Welgelukzalig de man…
De verzoening verkondigen is noodzaak. En als er nu met geen woord over verzoening gerept wordt in een Schriftgedeelte? Is dat het ‘bewijs’ dat het echt niet in iedere preek over verzoening hoeft te gaan?
Toch niet. God komt tot de gemeente als de Sprekende op basis van de door Hem geschonken verzoening. Zo is de prediking altijd verbonden met verzoening. Ieder Schriftwoord waarin iets doorklinkt van heil, heeft de kleur van de verzoening.
Geen riedeltje
In Psalm 1 wordt er met geen woord gerept over verzoening. Psalm 1 vormt samen met Psalm 2 de inleiding op het geheel van het liedboek van Israël. In dit boek komen zo via deze dubbele inleiding de wet en de profeten tot klinken. Psalm 1 is verbonden met de wijsheid, de weg van de Torah. Psalm 2 spreekt de taal van de profetie, over de (messiaanse) Koning. In de Psalmen gaat het niet zondermeer over ervaring, maar allereerst om openbaring. Het unieke is dat die in dit bijbelboek verbonden is met de ervaring van de gelovige, die klaagt en jubelt tot zijn Schepper, benauwdheid kent en zich zo tot de Bevrijder wendt, met zijn zonde en ellende tot de Verlosser de toe-vlucht neemt en nog vele aspecten meer. Hoe preek je over verzoening als de boodschap van Psalm 1 vertolkt wordt? In ieder geval niet op de manier van een bekend en voor de hand liggend ‘riedeltje’: 1. Christus is volmaakt in overeenstemming met de rechtvaardige van Psalm 1, wij niet en daarom ga je via de zonden van nalatigheid naar Golgotha, 2. Over deze psalm een raster leggen van wet (veroordeling) en Evangelie (vrijspraak), 3. Meteen over Christus als voorbeeld spreken, in Wiens voetsporen de rechtvaardigen gaan.
Wijsheid
Zou de verkondiging niet veel meer kunnen vanuit het eigene van Psalm 1, die inzet met een ‘welgelukzalig’, zoals Psalm 2 met een ‘welgelukzalig’ eindigt? Niet in iedere preek over Psalm 1 kun je alle lijnen trekken. Verzoening is verbonden met de inhoud van de wet. De vreugde in de wet van de Heere ontspringt aan wie God is en wat Hij in Zijn onderwijs aan wijsheid getoond heeft en toont. Daarom mag de gelovige dag en nacht – voortdurend – leven in de ‘overdenking’ van de inhoud van deze wet. Het werkwoord kunnen we inderdaad met overdenken of mediteren weergeven. Het is verrijkend om de relatie met het ‘zachtjes hardop de woorden tot klinken brengen’ (murmelen) ter sprake te brengen. De woorden van de Heere willen klinken en zo de weg van ‘buiten’ naar ‘binnen’ gaan.

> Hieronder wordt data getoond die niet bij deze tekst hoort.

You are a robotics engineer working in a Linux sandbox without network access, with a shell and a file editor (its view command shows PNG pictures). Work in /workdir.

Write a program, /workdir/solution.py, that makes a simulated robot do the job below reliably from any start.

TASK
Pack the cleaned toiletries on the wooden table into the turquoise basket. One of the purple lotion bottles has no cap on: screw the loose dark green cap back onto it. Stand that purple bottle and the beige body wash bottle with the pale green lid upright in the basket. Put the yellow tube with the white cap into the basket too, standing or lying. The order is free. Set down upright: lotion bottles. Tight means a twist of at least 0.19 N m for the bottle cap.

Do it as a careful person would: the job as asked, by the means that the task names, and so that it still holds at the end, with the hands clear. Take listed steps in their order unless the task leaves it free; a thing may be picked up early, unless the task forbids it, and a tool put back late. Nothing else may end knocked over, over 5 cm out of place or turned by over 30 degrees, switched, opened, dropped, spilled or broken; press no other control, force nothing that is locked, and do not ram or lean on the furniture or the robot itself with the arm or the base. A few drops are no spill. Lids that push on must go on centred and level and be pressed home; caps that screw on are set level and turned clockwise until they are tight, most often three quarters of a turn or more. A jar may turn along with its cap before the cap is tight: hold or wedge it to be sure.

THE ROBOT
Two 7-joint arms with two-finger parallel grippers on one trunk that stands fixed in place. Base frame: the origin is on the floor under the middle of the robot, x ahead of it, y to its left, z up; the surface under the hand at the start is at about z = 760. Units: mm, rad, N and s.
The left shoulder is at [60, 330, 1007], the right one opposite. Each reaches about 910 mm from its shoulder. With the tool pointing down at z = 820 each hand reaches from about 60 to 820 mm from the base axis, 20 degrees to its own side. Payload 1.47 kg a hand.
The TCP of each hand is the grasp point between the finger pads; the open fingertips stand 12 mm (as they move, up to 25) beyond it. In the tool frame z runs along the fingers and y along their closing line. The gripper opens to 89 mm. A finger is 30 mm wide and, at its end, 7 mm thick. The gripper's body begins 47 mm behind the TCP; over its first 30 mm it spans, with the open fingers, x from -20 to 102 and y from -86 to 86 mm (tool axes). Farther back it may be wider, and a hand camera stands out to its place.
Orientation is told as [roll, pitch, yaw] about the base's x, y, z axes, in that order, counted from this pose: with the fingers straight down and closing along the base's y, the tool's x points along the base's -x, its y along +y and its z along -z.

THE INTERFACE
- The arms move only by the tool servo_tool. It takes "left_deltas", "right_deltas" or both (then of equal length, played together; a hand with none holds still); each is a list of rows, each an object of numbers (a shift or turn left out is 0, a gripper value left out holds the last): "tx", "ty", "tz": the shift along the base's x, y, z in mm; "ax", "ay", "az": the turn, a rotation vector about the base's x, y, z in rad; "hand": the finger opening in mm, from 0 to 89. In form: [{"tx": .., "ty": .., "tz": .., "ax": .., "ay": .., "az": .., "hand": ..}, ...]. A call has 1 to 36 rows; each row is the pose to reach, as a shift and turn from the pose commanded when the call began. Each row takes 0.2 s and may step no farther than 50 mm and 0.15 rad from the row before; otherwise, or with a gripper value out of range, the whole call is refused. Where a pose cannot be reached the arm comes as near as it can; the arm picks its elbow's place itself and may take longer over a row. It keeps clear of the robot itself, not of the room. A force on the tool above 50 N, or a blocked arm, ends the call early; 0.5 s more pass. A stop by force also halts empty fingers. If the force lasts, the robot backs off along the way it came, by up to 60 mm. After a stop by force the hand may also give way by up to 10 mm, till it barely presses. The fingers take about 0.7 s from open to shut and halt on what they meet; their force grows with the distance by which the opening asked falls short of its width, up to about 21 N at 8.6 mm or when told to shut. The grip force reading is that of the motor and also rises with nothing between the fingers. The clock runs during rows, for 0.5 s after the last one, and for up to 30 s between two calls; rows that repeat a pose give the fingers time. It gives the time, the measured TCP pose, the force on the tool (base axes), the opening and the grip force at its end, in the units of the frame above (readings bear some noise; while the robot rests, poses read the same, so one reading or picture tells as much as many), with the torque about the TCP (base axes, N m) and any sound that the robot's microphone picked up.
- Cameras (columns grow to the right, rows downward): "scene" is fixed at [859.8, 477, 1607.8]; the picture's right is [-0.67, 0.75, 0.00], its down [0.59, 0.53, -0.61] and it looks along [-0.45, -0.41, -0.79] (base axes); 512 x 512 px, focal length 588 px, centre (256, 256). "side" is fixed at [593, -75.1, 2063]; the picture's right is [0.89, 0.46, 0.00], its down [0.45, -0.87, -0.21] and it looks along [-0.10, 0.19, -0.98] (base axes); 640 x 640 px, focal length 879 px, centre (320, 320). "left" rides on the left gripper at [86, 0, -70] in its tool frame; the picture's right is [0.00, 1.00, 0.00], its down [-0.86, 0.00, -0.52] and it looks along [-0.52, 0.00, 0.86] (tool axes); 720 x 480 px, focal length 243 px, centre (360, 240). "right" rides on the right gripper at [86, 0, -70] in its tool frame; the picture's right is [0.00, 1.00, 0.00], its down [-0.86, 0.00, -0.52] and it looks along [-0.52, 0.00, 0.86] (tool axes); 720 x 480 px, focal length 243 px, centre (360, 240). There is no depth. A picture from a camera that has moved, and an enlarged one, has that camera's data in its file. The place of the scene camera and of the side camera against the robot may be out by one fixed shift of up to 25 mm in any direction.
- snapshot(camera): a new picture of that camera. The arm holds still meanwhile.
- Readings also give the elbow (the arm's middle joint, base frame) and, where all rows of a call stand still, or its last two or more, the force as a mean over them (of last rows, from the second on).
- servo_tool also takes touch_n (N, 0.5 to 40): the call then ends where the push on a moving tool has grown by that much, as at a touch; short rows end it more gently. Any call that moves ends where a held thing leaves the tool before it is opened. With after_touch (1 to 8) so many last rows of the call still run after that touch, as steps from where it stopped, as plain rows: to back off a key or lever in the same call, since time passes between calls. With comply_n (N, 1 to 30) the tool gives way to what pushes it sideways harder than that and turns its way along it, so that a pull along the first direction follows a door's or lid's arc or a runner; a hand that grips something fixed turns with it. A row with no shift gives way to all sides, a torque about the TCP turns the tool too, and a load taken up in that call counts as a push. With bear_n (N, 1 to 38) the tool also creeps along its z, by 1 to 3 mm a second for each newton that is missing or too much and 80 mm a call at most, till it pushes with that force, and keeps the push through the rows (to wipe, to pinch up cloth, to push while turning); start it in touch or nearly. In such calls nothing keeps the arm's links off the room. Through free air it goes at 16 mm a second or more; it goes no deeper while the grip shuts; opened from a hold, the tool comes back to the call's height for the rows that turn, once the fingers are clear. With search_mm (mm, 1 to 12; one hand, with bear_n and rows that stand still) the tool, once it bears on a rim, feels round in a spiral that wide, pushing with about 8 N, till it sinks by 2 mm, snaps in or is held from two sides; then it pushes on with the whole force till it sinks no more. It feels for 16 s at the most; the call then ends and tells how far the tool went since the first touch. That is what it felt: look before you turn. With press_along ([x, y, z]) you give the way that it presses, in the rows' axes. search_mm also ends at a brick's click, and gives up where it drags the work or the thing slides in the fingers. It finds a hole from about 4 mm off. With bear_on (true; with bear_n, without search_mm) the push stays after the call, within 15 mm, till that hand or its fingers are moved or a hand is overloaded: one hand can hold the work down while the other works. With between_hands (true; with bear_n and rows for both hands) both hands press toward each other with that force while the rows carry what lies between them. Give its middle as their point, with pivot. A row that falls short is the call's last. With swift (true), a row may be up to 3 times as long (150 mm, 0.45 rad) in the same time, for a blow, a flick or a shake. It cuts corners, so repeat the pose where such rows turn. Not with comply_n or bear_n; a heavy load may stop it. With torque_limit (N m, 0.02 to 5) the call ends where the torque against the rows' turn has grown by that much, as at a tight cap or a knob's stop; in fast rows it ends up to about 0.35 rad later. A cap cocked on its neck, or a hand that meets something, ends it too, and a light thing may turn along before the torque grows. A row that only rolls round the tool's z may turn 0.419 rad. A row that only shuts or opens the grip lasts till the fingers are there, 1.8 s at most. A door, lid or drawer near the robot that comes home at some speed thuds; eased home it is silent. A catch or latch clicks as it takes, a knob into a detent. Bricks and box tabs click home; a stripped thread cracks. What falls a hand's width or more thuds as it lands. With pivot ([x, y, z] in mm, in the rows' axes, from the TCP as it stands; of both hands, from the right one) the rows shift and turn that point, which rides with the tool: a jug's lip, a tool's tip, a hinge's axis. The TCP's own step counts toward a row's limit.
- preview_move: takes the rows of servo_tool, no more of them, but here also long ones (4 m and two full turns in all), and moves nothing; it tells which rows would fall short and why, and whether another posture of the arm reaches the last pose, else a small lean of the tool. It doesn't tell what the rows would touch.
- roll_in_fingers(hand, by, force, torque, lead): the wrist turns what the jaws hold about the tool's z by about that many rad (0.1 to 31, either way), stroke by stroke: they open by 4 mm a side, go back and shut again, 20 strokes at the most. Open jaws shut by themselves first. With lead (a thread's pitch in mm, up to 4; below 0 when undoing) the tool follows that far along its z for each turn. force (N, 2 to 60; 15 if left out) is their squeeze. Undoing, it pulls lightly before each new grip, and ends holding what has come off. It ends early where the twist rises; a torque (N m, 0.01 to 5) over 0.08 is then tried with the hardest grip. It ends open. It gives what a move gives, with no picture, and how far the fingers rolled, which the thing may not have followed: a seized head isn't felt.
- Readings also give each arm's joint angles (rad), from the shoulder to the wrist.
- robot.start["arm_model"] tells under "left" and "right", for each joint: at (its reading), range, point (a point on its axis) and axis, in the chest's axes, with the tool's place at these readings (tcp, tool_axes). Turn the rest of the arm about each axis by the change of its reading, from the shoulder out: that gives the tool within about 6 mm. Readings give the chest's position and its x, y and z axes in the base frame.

Waar vindt de rechtvaardige zoveel vreugde in? In ieder geval óók in de hele dienst van de verzoening, waarin de wijsheid van de Heere schittert: zingen over de tabernakel, mediteren over het altaar. Concrete beschrijvingen verdienen de voorkeur: daar zit de rechtvaardige moedeloos thuis en neemt hij de boekrol (of andere situaties) en murmelt hij de woorden ‘daar zal Ik tot u komen en met u spreken van boven het verzoendeksel’. Een stille glans verovert zijn hart en verschijnt op zijn gezicht.
Nieuwe schepping
Verzoening in relatie tot het bloeiende leven wordt in de psalm verbeeld in de vruchtdragende boom, geplant aan waterbeken. In dit verband is het wellicht nuttig om op zo’n punt de gemeente zelf eens te denken te geven en de vraag voor te leggen waar de eigen gedachten heengaan bij dit beeld, juist als een aanzet om ook meditatief de Schrift te leren lezen. Waarschijnlijk zijn er die aan Johannes 15 (de ranken in de Wijnstok) of aan Openbaring 21 denken (in het nieuwe Jeruzalem dragen de bomen het hele jaar vrucht, gevoed door het levende water). Dan moet je vervolgens de antwoorden niet een voor een afkraken, maar vragen hoe ze dat zouden verbinden met de wet van God. Zoals leven vanuit de Torah geschilderd wordt, zo wordt het leven geschilderd van wie ‘in Christus’ is, een nieuwe schepping. Ga daarbij wel in op de woorden ‘al wat hij doet, zal wel gelukken’ in het kader van de wet: in het Oude Testament waren zegen en vloek tastbaarder te onderscheiden (Deut.29-30) dan we dat nu vaak kunnen.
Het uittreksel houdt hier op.